1. A microfabricated surgical device comprising:

an end portion and a body portion wherein at least a part of the body portion is hollow and includes a conformally coated polymer formed on inside and outside surfaces of the body portion.

2. The microfabricated device of claim 1 wherein the polymer is Parylene, and the end portion and the body portion are silicon.

3. The microfabricated device of claim 2 wherein the Parylenee is deposited by gas vapor deposition.

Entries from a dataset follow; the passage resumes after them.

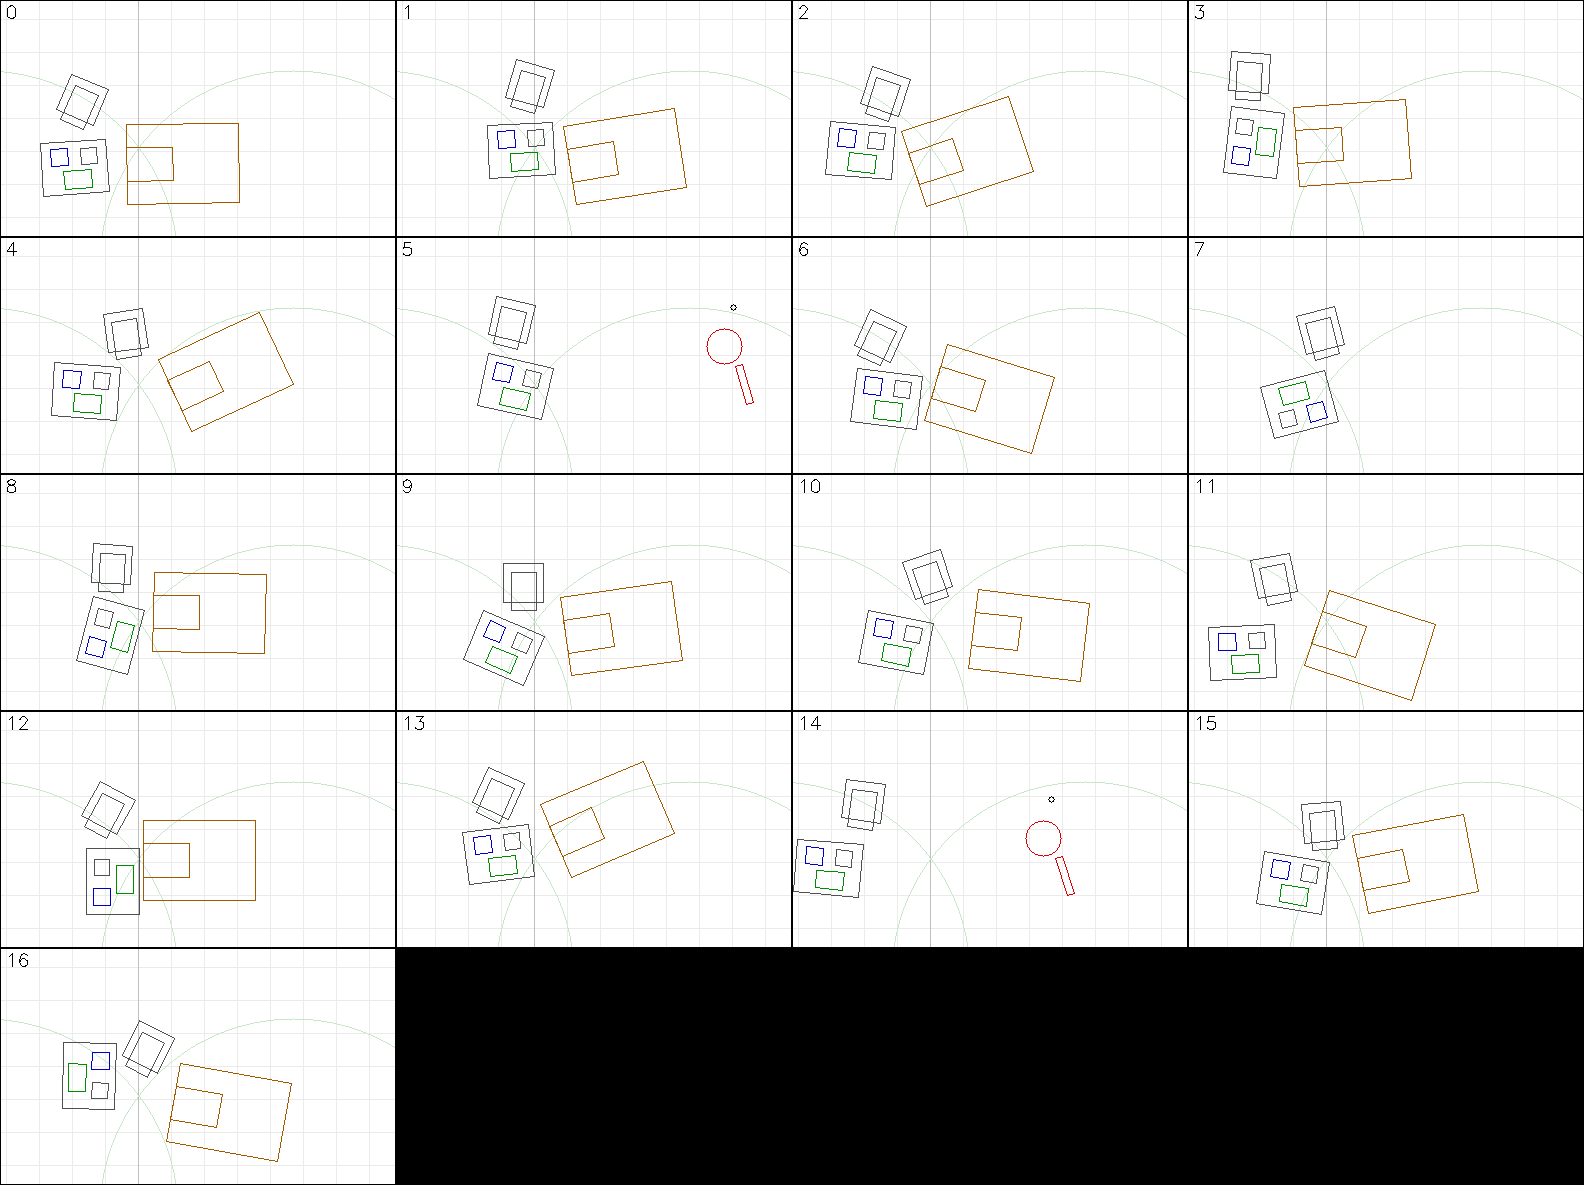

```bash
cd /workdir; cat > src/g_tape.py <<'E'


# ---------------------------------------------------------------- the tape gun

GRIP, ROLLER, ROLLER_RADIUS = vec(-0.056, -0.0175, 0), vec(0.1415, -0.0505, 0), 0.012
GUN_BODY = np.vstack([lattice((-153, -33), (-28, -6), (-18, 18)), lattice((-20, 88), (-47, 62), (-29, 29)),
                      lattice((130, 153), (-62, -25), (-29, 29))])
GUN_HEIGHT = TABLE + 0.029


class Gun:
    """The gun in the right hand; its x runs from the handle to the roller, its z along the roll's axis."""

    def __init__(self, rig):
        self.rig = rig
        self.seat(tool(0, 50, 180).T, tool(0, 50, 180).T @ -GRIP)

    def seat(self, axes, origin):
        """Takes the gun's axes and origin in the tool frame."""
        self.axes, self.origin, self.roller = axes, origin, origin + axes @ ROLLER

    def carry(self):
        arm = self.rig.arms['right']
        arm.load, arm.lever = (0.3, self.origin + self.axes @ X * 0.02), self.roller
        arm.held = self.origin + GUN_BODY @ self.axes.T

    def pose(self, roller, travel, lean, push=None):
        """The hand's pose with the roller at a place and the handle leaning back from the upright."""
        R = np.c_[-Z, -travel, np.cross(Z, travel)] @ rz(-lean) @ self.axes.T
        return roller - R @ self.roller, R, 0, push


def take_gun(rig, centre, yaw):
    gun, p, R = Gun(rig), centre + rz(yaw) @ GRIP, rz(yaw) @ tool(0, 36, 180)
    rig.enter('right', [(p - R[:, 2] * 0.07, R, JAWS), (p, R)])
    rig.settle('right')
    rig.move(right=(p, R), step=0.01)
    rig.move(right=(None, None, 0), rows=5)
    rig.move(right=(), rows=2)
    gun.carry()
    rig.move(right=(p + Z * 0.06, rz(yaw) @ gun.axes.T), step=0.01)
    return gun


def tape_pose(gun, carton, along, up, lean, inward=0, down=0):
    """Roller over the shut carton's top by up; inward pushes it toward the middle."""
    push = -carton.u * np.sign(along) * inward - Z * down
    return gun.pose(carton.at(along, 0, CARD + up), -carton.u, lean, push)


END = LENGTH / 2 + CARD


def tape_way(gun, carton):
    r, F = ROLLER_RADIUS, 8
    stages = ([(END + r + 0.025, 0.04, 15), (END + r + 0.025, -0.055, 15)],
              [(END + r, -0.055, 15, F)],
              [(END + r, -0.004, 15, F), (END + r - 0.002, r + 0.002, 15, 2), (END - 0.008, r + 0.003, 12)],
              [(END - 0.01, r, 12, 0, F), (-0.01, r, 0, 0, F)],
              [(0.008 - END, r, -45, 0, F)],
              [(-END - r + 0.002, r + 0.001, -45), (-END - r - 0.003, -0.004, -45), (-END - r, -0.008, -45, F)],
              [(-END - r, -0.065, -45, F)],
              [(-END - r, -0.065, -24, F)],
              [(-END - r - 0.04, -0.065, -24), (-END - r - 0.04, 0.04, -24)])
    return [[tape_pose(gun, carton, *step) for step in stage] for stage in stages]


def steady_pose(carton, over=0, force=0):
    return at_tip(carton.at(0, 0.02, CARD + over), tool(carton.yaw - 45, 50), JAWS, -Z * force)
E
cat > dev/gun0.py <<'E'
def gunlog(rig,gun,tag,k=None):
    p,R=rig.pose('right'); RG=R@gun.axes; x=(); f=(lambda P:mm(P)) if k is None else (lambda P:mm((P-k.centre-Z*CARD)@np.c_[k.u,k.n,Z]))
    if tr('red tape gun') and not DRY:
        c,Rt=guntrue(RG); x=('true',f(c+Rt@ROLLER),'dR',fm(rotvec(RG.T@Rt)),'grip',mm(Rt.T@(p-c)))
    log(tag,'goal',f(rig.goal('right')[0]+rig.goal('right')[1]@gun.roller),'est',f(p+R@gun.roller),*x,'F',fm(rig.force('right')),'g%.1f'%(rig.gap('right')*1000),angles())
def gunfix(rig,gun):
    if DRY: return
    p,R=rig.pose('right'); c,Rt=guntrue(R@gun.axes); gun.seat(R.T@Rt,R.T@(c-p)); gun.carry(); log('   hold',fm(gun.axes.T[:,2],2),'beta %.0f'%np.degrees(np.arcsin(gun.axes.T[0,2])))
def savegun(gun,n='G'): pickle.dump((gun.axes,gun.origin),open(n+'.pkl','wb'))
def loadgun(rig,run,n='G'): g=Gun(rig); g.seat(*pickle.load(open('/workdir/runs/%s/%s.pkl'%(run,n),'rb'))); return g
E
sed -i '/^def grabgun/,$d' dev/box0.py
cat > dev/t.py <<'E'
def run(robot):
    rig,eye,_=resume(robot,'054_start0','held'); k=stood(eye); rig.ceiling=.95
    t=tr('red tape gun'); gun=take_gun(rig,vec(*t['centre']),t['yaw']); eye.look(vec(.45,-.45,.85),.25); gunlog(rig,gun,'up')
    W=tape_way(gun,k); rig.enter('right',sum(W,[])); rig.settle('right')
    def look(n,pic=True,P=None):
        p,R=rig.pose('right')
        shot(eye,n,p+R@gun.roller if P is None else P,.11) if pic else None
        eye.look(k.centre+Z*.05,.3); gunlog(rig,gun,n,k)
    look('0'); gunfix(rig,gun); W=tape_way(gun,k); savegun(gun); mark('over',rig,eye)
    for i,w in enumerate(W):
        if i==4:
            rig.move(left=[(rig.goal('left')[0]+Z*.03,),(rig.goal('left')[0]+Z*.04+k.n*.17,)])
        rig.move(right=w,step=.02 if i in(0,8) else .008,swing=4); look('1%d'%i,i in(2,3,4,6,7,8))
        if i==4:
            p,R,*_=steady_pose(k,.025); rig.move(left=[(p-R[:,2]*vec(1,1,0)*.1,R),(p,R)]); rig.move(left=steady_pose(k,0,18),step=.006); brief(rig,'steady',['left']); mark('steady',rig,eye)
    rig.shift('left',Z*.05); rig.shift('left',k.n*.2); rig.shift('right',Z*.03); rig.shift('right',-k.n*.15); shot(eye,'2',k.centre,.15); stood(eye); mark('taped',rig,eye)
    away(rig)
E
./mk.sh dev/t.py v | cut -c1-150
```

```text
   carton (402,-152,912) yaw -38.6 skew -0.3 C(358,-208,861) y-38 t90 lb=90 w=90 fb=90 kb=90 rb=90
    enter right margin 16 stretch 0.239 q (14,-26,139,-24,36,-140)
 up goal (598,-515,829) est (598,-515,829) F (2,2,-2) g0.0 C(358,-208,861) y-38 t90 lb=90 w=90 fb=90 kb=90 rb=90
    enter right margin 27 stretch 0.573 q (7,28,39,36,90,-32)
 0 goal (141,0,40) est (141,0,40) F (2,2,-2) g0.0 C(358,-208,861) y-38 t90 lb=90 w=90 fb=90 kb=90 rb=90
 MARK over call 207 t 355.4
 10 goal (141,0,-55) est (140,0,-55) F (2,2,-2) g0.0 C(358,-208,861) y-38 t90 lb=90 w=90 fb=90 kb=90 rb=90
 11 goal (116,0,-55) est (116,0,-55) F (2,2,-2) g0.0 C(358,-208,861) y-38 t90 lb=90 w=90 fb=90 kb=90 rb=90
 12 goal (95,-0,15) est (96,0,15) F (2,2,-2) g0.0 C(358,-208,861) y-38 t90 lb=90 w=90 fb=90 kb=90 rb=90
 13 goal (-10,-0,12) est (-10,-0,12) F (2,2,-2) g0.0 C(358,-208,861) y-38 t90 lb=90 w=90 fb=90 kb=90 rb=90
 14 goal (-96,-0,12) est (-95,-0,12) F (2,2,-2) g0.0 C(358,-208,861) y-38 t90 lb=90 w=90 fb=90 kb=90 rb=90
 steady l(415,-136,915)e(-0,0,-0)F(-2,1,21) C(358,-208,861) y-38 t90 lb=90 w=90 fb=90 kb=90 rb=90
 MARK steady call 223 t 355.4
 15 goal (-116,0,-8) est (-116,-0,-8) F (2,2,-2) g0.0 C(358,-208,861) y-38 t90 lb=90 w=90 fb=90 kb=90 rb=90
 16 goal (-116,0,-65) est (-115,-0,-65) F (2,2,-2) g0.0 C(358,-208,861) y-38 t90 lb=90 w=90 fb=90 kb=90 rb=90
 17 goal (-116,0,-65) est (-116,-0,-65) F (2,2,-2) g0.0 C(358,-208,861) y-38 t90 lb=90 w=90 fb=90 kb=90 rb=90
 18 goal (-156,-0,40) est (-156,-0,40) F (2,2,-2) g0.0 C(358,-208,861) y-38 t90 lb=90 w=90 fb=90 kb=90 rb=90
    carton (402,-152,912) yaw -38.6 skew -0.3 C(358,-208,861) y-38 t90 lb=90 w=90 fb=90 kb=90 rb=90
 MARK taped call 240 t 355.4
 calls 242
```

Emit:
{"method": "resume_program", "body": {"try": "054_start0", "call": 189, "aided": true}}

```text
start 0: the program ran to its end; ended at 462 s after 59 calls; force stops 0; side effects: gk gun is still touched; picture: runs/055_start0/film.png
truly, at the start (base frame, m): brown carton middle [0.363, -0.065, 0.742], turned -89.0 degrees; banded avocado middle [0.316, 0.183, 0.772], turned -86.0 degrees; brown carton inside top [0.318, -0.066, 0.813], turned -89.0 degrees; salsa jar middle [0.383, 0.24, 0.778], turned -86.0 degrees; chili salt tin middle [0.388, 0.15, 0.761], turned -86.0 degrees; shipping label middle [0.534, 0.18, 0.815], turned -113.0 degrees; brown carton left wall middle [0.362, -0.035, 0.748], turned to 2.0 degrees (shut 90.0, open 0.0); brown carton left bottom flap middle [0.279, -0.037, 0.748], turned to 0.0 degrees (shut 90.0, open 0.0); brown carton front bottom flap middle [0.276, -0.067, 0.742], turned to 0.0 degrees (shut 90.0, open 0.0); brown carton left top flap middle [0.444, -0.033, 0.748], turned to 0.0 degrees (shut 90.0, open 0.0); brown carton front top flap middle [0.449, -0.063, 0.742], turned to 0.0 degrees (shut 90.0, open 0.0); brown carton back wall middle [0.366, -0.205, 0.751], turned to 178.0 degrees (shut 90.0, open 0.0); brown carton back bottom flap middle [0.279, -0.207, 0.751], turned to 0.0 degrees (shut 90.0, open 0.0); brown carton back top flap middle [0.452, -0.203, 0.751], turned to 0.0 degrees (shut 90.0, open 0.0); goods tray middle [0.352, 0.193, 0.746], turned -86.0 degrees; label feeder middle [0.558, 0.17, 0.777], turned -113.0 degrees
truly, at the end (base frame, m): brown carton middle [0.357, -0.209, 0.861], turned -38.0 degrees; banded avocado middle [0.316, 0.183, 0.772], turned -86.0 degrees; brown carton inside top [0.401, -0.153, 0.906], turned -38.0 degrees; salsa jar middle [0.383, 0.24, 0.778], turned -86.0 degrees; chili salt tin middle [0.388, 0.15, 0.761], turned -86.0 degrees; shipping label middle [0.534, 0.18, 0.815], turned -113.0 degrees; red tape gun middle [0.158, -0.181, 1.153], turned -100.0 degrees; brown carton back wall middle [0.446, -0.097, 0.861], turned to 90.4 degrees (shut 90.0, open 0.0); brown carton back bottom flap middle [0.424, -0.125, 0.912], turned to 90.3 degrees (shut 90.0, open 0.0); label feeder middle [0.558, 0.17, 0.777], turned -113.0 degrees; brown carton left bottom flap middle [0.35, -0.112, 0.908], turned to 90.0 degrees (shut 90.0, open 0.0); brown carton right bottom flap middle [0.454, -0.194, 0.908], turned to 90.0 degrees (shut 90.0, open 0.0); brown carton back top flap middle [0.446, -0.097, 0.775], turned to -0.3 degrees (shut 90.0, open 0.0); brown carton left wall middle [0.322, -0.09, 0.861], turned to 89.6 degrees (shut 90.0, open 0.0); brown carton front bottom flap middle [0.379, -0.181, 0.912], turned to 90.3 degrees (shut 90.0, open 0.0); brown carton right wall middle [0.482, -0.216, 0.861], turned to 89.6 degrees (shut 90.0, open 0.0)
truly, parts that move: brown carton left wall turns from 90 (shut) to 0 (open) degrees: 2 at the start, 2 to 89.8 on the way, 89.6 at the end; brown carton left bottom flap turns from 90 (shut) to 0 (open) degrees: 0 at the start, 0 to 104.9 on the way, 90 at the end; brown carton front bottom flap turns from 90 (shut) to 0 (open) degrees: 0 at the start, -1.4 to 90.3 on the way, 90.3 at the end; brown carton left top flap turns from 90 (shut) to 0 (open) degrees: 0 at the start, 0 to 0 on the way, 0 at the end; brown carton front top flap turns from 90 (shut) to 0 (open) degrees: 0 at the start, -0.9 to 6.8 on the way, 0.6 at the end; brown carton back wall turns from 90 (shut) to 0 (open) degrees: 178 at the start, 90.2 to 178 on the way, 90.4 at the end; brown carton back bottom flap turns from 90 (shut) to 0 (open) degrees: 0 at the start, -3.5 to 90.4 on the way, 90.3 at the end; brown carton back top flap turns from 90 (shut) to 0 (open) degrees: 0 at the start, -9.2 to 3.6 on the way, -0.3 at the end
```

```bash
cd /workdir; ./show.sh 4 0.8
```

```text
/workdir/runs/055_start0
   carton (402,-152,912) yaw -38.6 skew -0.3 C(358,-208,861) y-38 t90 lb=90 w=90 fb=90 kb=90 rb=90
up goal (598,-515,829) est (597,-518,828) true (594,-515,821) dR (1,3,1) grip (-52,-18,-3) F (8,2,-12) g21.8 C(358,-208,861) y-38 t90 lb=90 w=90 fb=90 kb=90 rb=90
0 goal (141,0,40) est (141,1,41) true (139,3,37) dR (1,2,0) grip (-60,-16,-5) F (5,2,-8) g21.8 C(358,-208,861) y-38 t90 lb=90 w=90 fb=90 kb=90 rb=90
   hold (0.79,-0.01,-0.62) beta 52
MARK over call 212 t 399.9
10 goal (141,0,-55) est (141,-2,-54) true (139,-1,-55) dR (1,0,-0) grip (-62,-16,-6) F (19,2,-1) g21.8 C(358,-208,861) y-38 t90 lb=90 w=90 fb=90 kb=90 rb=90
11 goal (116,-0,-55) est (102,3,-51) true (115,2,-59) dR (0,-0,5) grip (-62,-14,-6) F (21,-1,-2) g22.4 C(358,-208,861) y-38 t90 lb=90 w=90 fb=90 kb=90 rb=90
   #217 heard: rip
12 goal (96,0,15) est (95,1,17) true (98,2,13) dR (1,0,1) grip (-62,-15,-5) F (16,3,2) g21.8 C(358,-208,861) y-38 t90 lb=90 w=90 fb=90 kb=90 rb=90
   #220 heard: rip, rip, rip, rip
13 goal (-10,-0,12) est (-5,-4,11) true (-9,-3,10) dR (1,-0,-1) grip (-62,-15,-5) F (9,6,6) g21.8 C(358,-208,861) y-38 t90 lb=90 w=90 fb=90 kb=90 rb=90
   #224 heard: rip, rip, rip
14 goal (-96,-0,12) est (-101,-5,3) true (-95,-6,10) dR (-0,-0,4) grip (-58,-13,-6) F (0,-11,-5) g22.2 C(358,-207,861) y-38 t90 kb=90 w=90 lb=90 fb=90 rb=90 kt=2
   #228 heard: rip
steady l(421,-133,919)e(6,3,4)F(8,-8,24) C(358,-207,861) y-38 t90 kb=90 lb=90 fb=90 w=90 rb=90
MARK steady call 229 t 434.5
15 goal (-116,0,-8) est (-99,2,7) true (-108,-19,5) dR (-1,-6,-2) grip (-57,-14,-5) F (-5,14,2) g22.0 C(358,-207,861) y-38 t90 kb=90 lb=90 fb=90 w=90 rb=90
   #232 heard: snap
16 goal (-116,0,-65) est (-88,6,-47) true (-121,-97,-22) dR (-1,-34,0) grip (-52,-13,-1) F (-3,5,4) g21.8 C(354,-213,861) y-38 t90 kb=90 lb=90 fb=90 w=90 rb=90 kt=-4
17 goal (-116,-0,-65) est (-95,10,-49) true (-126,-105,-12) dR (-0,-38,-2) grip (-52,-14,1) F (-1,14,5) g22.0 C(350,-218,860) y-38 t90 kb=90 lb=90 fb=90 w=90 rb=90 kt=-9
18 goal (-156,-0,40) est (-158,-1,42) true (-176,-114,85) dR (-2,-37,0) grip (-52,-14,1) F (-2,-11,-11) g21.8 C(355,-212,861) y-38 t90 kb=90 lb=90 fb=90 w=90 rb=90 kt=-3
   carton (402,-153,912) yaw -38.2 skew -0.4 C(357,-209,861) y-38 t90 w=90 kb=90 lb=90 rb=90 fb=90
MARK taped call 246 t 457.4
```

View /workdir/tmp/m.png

4. The microfabricated device of claim 1 wherein the polymer is selected from the group consisting of Parylene N, Parylene C, Parylene D, polystyrene, or Teflon®.

5. The microfabricated device of claim 1 wherein a catheter is joined to the device opposite the end portion.

6. The microfabricated device of claim 1 wherein an interior cross-sectional dimension of the body portion is between about 25 and 200 microns.

7. The microfabricated device of claim 1 wherein an exterior cross-sectional dimension of the body portion is between about 50 and 700 microns.

8. The microfabricated device of claim 1 having a length of between about 1 and 10 millimeters.

9. A microfabricated needle comprising:

a tip and a shaft wherein at least the shaft includes a hollow portion having a conformal polymer layer formed on an inside surface and an outside surface of the shaft.

10. The microfabricated needle of claim 9 wherein the end portion and the body portion are silicon, and the polymer is selected from the group consisting of Parylene N, Parylene C, Parylene D, polystyrene, or Teflon®.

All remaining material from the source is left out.